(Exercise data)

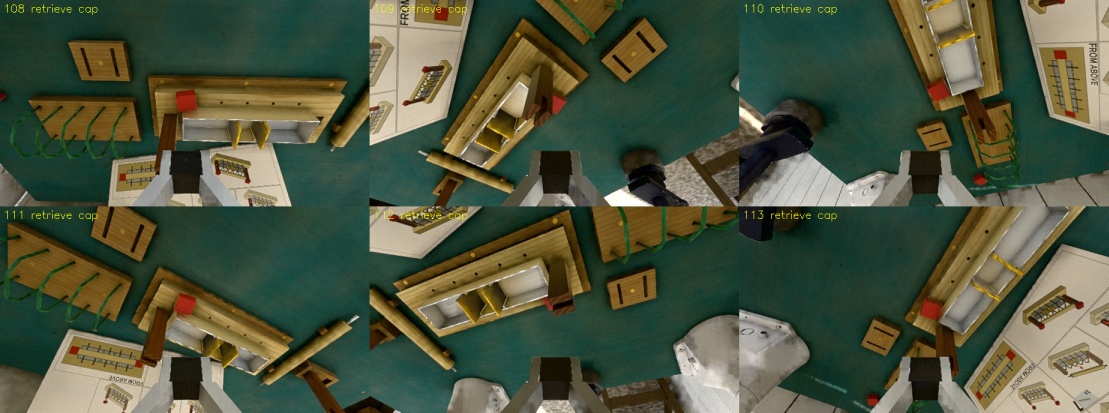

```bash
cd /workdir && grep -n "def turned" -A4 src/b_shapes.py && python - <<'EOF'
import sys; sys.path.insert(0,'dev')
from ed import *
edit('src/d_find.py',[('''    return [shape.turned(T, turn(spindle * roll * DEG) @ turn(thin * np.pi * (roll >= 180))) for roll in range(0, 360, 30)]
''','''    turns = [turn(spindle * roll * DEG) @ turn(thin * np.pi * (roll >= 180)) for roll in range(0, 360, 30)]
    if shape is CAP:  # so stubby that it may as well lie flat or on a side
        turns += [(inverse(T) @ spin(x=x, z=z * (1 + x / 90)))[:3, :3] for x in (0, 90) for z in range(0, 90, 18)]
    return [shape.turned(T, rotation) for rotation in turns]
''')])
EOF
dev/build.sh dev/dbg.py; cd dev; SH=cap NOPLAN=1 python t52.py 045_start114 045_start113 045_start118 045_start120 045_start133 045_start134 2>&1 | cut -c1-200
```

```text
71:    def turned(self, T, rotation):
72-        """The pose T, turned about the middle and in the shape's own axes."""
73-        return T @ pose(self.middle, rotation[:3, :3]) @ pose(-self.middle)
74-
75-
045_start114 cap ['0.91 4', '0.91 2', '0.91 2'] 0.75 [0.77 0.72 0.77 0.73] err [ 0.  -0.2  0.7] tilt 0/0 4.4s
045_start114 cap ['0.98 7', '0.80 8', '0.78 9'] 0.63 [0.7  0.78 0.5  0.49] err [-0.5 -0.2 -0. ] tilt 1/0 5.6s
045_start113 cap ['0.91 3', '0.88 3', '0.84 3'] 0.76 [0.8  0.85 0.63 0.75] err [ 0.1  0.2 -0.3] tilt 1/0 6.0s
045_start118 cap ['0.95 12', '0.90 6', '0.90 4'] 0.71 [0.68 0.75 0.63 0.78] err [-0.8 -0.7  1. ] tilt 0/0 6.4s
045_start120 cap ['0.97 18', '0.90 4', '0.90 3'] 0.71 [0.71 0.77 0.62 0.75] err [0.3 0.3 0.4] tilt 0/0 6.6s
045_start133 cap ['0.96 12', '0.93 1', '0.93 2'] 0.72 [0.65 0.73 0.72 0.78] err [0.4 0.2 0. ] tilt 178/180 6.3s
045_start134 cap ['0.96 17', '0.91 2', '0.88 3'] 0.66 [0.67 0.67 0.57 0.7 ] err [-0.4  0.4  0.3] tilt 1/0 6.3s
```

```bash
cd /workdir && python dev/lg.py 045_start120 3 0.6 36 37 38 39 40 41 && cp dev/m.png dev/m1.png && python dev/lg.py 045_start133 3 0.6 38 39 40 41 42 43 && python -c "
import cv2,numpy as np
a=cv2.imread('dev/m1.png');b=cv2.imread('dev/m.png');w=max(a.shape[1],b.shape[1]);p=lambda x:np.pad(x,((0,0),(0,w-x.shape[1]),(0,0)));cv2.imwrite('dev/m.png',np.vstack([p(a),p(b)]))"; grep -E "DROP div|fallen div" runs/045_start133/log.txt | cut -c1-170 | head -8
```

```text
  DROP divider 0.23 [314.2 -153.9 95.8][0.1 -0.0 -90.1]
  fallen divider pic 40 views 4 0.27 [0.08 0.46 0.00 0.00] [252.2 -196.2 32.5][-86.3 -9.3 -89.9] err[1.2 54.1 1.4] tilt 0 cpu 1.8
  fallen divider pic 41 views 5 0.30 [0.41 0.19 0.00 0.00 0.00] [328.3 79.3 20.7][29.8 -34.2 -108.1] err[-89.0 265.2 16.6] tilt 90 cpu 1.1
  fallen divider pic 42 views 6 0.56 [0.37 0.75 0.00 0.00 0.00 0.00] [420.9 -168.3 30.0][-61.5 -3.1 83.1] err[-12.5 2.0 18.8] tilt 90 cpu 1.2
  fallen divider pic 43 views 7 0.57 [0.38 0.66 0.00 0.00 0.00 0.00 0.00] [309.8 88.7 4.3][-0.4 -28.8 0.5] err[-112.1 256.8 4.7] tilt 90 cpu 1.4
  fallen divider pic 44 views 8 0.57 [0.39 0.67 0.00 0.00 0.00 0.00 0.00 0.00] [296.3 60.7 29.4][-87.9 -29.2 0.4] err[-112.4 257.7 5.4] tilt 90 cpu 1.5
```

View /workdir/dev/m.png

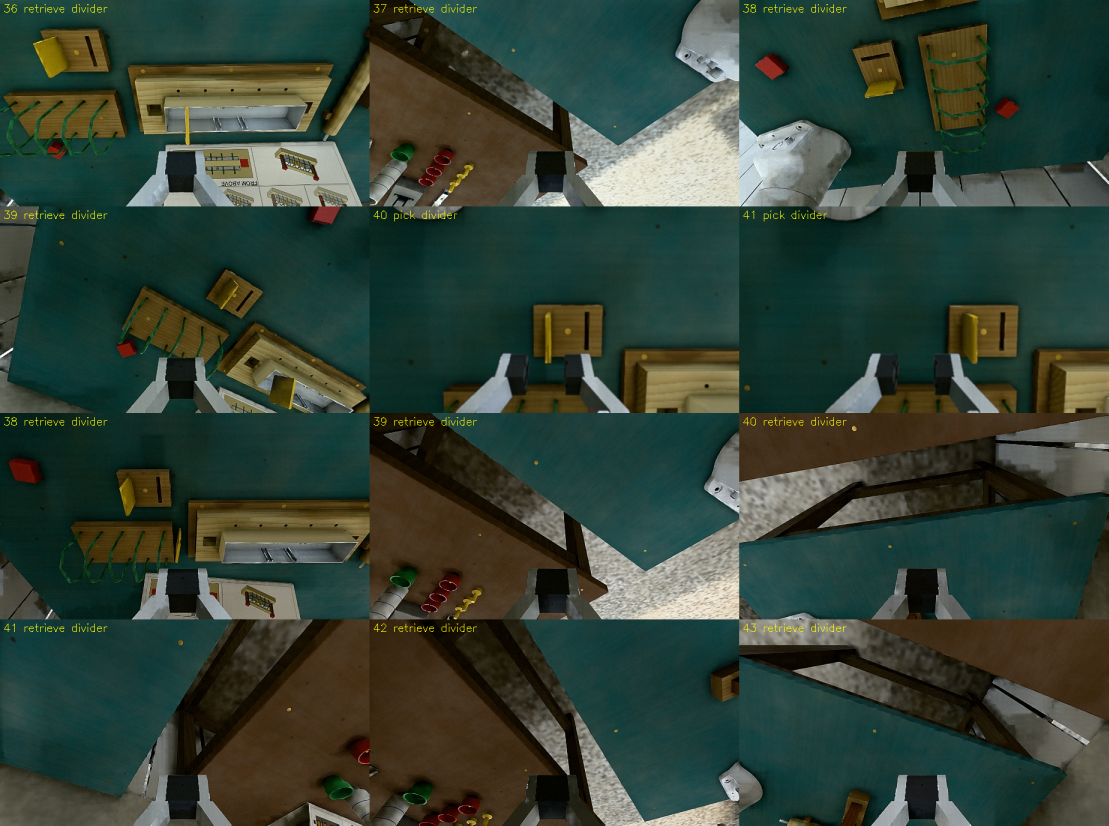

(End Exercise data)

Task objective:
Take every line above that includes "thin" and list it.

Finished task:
edit('src/d_find.py',[('''    return [shape.turned(T, turn(spindle * roll * DEG) @ turn(thin * np.pi * (roll >= 180))) for roll in range(0, 360, 30)]
''','''    turns = [turn(spindle * roll * DEG) @ turn(thin * np.pi * (roll >= 180)) for roll in range(0, 360, 30)]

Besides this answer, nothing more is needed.